Ma l’utilità di render più “duri” i soldati americani almeno «lì sotto» non è mai apparsa dubbia agli strateghi di Washington. Come ogni spesa del Pentagono, anche questa è aumentata esponenzialmente: nel 2014, lo stanziamento per Viagra ed altri rafforzatori chimici dell’erezione è salito a 544.816 milioni di dollari. Come ha calcolato il Washington Free Beacon (un blog politico della capitale), con questa spesa il Pentagono «ha fornito 80.770 ore, 33 minuti e 36 secondi di rafforzamento sessuale, posto che ogni erezione non duri (come consigliano i medici) più di quattro ore».

L’efficacia bellica di quest’arma segreta è attestata dalle statistiche. Degli stupri di caserma, o altre molestie sessuali. Nel 2012, per esempio, «26 mila casi di contatti sessuali non voluti sono stati denunciati da soldati e soldatesse, un numero senza precedenti», secondo un articolo apparso su Globalresearch.

Violenze sessuali etero ed omo nell’esercito americano sono diventate un fenomeno travolgente. «La Air Force Academy a Colorado Spring conta più violentatori di ogni altro college in USA».

Il fatto istruttivo, ricorda la Pravda in un ottimo articolo, è che gli americani hanno accusato Gheddafi di fornire alla propria soldataglia la pillola blu per «usare lo stupro come arma»: l’accusa fu elevata formalmente da Susan Rice, allora ambasciatrice all’ONU, nell’aprile 2011, per convincere i dubbiosi che l’intervento armato in Libia era una necessità morale, per salvare le povere donne libiche dalla suprema vergogna.

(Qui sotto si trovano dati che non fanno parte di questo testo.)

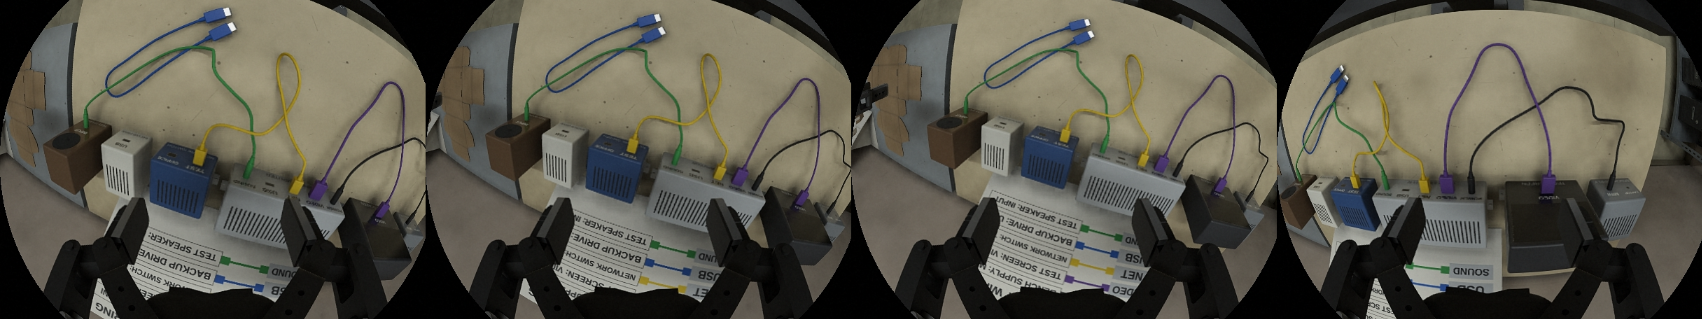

«Stupri, intimidazione fisica, molestie sessuali e anche i cosiddetti ‘test di verginità’ sono ampiamente usati non solo in Libia, ma in tutta la regione», asseverò Hillary Clinton dichiarandosi «profondamente preoccupata». Subito Luis Moreno-Ocampo, un volonteroso argentino, procuratore del Tribunale Penale Internazionale ( International Criminal Court) si dichiarò pronto ad incriminare Gheddafi per «la politica dello stupro applicata in Libia contro gli oppositori del governo»; e aggiunse che «abbiamo informazioni su questo» .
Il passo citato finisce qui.